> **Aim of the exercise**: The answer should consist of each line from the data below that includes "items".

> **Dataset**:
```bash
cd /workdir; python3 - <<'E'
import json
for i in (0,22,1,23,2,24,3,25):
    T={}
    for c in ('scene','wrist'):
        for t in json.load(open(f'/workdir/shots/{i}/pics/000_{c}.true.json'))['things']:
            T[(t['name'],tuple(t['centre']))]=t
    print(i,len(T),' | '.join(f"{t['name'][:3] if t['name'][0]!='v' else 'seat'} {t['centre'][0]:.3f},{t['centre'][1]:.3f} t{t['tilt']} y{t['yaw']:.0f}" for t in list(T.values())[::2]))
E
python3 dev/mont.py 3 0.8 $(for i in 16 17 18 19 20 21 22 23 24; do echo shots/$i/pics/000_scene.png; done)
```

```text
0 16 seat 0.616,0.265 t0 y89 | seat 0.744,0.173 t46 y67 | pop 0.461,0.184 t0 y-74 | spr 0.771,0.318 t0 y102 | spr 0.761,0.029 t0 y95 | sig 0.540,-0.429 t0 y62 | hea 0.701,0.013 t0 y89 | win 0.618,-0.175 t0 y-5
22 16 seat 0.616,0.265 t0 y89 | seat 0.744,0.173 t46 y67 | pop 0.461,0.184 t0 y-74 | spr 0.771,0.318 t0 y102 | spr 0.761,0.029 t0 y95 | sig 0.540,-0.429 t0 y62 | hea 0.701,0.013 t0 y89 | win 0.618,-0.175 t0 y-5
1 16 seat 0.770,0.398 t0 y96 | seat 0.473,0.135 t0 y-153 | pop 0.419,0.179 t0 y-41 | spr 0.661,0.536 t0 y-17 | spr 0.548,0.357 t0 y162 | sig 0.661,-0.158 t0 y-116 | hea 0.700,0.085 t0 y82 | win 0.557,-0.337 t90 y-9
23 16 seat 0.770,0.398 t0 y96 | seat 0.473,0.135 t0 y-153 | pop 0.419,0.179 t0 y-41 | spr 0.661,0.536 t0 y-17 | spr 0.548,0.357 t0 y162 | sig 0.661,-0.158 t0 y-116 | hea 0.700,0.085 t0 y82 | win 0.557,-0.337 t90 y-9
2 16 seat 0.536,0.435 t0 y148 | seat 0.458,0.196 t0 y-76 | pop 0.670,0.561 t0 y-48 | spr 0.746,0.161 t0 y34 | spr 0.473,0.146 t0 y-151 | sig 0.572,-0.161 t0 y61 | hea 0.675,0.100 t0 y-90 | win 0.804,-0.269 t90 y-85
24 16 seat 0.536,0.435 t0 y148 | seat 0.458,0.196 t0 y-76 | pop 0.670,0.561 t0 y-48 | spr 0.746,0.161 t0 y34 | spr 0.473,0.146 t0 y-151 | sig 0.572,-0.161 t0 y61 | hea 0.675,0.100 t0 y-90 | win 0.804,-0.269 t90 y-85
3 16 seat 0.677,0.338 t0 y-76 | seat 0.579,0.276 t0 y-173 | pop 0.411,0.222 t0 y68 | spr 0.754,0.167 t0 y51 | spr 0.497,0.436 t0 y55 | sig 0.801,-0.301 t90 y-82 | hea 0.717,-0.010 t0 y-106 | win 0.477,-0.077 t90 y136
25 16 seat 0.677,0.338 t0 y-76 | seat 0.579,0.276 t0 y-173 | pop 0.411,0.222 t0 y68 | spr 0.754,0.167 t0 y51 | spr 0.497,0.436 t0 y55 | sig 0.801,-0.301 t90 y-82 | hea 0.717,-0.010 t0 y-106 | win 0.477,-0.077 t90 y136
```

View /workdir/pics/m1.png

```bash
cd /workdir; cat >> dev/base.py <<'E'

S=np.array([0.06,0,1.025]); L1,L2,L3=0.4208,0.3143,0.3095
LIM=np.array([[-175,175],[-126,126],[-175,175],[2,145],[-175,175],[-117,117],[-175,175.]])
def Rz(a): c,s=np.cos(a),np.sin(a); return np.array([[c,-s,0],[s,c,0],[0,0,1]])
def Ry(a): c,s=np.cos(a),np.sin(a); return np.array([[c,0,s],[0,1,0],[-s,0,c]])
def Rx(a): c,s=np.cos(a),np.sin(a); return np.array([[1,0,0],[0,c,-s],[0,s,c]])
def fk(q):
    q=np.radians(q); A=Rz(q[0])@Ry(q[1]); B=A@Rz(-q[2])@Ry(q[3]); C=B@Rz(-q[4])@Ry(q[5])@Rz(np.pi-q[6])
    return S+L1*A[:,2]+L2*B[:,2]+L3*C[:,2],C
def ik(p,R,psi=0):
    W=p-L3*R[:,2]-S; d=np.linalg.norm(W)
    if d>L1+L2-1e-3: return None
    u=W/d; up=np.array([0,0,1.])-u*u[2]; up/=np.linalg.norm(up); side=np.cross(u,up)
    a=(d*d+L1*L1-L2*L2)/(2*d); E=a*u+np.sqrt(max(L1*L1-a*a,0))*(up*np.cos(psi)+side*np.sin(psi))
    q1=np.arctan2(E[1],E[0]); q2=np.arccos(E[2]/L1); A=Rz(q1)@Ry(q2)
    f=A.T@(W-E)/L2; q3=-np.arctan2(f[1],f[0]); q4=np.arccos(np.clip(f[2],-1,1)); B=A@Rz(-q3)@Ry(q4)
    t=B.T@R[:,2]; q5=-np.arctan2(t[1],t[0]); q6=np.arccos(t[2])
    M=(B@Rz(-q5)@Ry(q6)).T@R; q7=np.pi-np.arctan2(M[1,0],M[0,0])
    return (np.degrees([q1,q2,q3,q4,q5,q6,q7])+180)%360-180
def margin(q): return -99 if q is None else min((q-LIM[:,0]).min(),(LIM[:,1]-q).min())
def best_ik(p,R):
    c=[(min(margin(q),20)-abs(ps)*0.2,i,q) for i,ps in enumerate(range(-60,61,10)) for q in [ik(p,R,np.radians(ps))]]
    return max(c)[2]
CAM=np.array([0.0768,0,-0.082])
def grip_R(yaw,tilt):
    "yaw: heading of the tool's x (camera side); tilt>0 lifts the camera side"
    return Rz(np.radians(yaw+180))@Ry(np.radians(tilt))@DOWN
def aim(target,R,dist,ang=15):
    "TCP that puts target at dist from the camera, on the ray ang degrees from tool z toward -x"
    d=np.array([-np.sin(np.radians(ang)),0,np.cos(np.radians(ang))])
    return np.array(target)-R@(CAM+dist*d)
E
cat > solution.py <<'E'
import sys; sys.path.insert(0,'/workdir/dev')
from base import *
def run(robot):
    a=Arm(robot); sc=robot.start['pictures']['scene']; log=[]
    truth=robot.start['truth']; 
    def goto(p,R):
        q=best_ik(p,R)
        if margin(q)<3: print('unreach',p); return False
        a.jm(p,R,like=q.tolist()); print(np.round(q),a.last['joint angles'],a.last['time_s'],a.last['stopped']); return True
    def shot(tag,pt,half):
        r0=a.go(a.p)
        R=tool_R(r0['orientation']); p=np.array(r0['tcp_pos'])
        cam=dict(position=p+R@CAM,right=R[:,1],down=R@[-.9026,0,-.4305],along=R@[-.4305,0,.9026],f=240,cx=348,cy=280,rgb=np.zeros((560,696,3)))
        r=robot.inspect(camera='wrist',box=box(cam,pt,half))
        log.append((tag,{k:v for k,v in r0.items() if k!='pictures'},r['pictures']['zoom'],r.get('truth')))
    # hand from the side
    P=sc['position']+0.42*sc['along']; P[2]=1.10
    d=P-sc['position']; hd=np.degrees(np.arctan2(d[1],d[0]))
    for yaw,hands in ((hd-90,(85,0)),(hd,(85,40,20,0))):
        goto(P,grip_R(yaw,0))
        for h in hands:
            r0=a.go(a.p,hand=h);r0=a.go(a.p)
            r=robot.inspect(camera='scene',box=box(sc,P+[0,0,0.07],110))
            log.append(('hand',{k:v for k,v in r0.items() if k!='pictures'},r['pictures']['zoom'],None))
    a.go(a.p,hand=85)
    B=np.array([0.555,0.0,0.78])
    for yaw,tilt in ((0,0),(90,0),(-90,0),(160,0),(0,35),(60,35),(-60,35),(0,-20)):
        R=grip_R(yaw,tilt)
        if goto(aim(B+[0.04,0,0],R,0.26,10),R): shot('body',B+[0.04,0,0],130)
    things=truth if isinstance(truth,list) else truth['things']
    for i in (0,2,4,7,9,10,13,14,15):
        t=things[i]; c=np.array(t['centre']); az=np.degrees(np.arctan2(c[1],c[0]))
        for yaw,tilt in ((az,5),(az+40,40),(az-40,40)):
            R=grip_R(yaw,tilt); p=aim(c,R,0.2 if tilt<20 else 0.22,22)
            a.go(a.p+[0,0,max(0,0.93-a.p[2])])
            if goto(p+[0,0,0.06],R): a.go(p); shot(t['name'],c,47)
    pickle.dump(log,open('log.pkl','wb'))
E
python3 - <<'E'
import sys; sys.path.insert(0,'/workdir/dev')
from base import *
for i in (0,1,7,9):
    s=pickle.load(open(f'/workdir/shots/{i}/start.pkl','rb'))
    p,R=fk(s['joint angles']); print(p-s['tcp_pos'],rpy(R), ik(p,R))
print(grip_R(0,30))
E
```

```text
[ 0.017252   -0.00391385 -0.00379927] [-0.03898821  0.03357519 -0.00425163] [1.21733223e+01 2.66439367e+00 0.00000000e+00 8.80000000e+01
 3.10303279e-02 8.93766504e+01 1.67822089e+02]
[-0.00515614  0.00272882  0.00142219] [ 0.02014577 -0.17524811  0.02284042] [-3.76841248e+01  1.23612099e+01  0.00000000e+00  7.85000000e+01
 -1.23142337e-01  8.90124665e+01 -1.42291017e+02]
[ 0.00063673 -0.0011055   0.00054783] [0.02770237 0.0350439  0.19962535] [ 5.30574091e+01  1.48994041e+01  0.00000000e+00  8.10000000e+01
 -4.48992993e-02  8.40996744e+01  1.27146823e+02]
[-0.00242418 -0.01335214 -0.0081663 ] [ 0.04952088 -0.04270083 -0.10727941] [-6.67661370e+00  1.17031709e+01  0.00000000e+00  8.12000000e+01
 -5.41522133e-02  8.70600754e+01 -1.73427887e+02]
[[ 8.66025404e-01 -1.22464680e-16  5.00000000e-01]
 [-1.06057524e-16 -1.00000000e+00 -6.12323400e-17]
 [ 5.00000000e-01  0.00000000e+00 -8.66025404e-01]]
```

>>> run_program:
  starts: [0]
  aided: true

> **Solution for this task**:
        log.append((tag,{k:v for k,v in r0.items() if k!='pictures'},r['pictures']['zoom'],r.get('truth')))
            log.append(('hand',{k:v for k,v in r0.items() if k!='pictures'},r['pictures']['zoom'],None))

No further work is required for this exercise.